Some major players have established large user bases, good reputations, and secure operating records. In this case, it is difficult for new players to capture a significant market share. Major market participants believe that small participants have opportunities in the following areas:

  • Better user experience
  • Support for long-tail assets
  • Providing services beyond staking, such as ecosystem updates, simple financial engineering tools, information websites, and data analysis tools

Although small players find it hard to compete with large players, at the same time, large players do face some challenges:

  • Centralization risks
  • Compliance
  • Security and operational risks

Decentralization is key to a network. @djrtwo questioned this in his article "The Risks of Liquid Staking Derivatives." If several node providers hold major interests in the network, then these node providers form a layer of collusive monopoly.

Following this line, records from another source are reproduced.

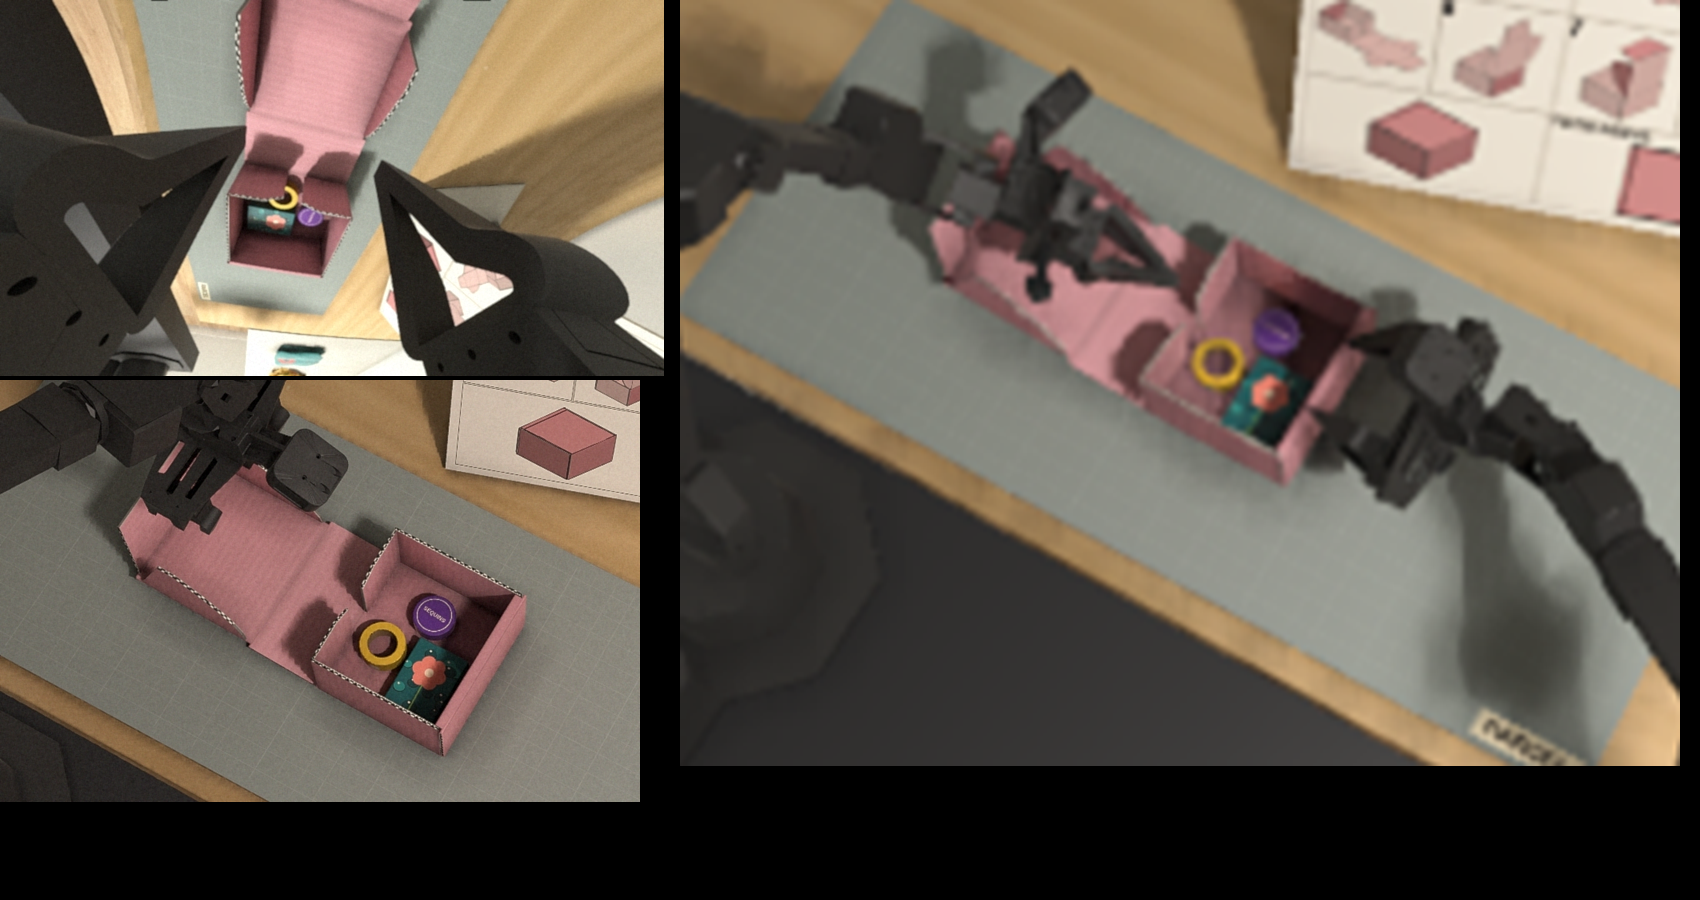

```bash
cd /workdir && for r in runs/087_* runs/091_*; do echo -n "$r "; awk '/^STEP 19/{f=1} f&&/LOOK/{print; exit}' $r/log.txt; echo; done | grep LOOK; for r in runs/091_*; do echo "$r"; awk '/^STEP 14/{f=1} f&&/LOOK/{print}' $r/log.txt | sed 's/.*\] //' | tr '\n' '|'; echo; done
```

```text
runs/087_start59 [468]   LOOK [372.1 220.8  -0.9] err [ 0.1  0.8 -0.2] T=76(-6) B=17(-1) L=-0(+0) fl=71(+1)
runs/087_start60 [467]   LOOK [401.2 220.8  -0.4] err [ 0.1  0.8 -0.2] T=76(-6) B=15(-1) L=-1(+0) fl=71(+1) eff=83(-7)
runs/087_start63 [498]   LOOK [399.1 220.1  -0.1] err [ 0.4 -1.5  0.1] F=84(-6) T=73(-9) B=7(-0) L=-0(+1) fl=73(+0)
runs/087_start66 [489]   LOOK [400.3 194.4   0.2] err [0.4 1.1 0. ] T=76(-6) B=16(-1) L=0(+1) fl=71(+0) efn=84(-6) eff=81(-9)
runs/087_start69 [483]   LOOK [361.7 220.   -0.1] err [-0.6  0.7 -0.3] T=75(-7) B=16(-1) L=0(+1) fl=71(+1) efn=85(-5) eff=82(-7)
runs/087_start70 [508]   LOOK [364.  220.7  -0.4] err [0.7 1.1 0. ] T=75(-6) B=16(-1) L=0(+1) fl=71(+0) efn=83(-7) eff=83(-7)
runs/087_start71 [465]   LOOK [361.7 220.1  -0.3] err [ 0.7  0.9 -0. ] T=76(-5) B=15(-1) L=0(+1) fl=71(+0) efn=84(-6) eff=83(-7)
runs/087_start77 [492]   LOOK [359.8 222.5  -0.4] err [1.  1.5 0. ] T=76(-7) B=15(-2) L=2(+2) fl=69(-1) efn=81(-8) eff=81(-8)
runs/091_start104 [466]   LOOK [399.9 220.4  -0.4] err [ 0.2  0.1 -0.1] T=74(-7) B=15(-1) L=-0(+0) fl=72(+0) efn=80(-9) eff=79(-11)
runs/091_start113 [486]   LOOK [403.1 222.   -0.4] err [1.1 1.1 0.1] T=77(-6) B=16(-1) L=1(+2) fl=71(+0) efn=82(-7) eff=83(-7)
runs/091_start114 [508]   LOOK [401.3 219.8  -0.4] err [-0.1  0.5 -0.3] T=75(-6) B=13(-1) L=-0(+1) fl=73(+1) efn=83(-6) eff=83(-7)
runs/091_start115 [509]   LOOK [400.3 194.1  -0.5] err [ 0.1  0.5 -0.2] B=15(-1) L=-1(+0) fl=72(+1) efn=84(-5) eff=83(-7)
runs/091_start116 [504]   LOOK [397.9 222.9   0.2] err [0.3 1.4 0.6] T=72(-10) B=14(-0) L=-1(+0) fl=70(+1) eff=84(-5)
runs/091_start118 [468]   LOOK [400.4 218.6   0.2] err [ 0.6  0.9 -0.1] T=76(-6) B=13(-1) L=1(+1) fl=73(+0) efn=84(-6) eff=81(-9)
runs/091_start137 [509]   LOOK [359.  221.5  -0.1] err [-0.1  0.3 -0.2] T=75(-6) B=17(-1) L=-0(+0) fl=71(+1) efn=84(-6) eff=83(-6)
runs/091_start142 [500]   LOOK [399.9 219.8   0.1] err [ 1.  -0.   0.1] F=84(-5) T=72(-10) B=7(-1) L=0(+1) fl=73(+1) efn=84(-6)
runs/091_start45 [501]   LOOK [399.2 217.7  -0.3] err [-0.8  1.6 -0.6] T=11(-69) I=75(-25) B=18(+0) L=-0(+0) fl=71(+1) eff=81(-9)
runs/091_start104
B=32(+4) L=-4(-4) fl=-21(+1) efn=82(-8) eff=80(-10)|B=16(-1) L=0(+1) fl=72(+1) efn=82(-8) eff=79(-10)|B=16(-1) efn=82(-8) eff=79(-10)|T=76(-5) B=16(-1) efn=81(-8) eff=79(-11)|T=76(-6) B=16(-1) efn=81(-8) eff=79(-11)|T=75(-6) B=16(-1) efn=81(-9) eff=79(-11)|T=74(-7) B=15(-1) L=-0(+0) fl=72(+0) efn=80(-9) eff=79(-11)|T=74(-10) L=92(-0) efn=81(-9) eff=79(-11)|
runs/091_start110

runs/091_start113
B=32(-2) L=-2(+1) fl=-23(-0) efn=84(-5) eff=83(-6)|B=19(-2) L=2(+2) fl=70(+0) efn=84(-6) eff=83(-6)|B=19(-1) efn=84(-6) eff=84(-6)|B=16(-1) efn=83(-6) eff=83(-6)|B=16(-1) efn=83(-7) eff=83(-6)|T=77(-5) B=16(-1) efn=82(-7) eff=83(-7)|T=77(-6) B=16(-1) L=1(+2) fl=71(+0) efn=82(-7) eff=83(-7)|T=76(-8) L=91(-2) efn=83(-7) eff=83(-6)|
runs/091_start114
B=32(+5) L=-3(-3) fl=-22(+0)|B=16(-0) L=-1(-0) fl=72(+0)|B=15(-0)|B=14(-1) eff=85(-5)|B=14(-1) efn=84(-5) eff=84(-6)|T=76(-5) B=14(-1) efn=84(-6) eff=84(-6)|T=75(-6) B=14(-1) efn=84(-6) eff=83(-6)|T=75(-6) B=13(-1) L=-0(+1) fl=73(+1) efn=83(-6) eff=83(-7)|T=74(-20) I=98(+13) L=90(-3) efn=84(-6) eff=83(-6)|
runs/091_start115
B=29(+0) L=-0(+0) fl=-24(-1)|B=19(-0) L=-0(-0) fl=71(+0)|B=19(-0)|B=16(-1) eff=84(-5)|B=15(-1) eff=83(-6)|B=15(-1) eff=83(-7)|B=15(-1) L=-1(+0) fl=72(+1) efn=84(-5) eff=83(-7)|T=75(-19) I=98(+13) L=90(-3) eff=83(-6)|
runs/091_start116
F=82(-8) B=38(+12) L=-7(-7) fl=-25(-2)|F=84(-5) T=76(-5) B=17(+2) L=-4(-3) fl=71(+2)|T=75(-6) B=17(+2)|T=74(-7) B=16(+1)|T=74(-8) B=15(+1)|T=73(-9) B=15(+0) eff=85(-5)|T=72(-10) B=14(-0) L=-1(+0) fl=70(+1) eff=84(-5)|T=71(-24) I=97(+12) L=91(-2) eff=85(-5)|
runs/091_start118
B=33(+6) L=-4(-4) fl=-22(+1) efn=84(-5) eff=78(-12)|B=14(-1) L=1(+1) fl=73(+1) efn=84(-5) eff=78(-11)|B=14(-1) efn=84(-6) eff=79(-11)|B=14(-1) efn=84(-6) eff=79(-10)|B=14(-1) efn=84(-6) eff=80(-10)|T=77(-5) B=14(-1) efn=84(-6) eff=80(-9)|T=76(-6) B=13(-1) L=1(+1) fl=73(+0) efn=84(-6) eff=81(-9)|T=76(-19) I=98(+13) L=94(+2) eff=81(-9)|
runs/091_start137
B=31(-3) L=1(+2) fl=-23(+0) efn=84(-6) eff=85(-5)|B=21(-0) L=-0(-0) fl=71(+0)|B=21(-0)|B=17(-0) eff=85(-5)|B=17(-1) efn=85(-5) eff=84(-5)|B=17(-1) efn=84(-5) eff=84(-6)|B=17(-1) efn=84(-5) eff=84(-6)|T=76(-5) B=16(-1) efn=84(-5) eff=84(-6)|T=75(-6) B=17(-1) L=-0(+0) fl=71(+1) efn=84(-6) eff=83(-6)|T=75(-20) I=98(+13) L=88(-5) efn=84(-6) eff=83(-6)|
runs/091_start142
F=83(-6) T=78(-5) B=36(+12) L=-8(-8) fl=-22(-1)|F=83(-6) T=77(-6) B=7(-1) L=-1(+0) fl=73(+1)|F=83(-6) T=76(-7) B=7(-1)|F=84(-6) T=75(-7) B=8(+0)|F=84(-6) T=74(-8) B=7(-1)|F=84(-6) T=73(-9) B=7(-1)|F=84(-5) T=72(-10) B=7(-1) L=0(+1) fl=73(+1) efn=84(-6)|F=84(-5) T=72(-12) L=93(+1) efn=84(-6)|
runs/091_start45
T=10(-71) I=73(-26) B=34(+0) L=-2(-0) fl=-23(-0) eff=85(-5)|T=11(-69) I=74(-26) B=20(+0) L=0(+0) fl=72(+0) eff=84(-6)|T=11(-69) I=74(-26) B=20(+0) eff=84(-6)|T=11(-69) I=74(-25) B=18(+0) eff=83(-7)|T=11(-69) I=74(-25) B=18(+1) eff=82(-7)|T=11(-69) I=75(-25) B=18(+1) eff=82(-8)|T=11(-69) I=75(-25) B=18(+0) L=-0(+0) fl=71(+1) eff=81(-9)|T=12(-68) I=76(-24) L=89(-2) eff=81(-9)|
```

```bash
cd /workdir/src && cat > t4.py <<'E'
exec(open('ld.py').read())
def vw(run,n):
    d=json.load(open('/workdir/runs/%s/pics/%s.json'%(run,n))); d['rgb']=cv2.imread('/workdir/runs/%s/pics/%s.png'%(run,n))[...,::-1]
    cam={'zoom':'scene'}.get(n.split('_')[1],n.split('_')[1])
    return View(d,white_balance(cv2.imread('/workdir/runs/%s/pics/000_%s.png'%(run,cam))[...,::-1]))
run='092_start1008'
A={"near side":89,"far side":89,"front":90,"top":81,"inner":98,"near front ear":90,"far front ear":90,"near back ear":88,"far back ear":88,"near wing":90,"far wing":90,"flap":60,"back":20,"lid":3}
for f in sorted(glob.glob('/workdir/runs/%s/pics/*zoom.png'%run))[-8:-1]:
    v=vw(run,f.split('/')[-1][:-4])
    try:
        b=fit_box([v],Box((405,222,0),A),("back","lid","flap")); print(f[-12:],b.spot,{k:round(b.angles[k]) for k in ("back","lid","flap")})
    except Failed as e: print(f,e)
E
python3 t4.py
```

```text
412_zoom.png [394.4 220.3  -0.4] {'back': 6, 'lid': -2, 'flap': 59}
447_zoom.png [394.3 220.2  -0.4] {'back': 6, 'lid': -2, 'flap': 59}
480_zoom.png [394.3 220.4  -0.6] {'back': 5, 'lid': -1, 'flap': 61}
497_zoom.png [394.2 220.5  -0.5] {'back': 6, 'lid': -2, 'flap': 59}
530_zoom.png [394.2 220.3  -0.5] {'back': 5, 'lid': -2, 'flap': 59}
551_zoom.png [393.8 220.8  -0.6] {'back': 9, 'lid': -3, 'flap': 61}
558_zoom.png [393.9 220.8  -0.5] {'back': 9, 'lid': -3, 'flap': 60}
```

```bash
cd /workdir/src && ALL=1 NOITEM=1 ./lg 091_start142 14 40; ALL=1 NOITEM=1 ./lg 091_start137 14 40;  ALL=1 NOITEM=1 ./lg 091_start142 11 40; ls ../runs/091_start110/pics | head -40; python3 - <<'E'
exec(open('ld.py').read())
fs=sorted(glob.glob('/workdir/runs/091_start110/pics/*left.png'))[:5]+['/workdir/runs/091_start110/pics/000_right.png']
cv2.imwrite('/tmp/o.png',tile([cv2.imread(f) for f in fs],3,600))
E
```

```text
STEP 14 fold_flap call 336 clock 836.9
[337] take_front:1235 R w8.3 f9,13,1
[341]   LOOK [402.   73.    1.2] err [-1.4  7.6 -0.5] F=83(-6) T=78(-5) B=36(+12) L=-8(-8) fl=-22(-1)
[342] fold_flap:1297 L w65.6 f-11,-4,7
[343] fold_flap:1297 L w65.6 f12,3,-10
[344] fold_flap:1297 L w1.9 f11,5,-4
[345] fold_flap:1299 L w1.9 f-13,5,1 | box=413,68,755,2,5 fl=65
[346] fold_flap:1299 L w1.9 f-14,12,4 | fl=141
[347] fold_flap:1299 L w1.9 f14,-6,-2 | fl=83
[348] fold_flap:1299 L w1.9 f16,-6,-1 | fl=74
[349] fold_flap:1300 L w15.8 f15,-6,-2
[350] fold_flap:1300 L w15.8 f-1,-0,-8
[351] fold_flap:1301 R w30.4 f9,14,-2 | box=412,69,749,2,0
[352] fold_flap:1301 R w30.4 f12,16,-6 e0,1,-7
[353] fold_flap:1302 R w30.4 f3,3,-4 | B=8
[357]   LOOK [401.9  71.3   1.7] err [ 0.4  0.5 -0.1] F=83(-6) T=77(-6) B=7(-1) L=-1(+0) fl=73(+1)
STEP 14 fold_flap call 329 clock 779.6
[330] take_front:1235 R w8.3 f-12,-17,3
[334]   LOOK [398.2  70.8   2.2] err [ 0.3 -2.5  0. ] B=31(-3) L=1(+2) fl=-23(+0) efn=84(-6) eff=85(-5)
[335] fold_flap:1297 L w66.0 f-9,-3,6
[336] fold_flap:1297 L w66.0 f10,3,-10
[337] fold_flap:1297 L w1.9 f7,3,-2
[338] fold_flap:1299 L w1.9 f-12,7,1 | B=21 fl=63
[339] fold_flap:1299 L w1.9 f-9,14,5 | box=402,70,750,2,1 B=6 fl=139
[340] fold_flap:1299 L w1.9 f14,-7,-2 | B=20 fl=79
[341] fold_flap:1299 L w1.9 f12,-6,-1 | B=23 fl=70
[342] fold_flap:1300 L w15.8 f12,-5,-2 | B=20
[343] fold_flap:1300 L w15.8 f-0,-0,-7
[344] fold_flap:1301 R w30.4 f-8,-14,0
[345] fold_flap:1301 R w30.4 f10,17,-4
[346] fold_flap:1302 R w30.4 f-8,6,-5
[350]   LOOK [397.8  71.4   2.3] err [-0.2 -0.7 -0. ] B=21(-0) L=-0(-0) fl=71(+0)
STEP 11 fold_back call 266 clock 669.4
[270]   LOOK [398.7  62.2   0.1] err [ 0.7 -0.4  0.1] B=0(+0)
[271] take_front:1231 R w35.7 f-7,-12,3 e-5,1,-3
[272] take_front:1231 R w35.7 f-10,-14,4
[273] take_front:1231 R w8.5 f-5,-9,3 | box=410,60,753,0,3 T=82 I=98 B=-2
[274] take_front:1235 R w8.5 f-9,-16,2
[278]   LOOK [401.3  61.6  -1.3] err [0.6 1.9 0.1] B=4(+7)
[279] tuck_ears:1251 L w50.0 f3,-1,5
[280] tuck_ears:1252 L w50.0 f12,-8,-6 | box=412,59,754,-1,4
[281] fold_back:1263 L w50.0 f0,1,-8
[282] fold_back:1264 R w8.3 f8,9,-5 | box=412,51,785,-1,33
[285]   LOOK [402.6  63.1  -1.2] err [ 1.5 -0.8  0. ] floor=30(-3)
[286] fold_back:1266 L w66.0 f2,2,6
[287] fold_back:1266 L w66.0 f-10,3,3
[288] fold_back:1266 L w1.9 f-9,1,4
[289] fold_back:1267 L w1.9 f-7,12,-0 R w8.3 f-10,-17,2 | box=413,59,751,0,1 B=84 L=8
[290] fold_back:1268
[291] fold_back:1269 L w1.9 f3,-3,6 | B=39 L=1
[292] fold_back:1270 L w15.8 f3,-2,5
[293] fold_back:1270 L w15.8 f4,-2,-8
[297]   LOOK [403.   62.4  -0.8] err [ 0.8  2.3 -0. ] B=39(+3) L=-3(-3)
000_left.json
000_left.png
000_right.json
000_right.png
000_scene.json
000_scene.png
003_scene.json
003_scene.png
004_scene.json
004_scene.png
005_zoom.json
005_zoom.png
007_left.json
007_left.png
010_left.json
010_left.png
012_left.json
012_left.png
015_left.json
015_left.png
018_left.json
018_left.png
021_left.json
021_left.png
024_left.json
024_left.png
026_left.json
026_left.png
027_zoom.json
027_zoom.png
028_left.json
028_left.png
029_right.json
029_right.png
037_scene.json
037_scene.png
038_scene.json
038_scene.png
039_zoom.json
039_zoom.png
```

To build a decentralized and permissionless product, compliance is a significant issue. Stake.fish in the "2021 Staking Ecosystem Report" stated, "Since staking looks somewhat like fixed income, this may lead regulators to view validators as closer to financial entities than miners. If this happens, validators will have no way to remain compliant without becoming fully licensed custodians and guarding the access rights of delegators (which may technically be impossible to enforce)."

Node operators prioritize security because security incidents can lead to asset losses. In January 2021, ETH2 validators were slashed due to an error. Below is the recent history of ETH2 validators suffering slashing.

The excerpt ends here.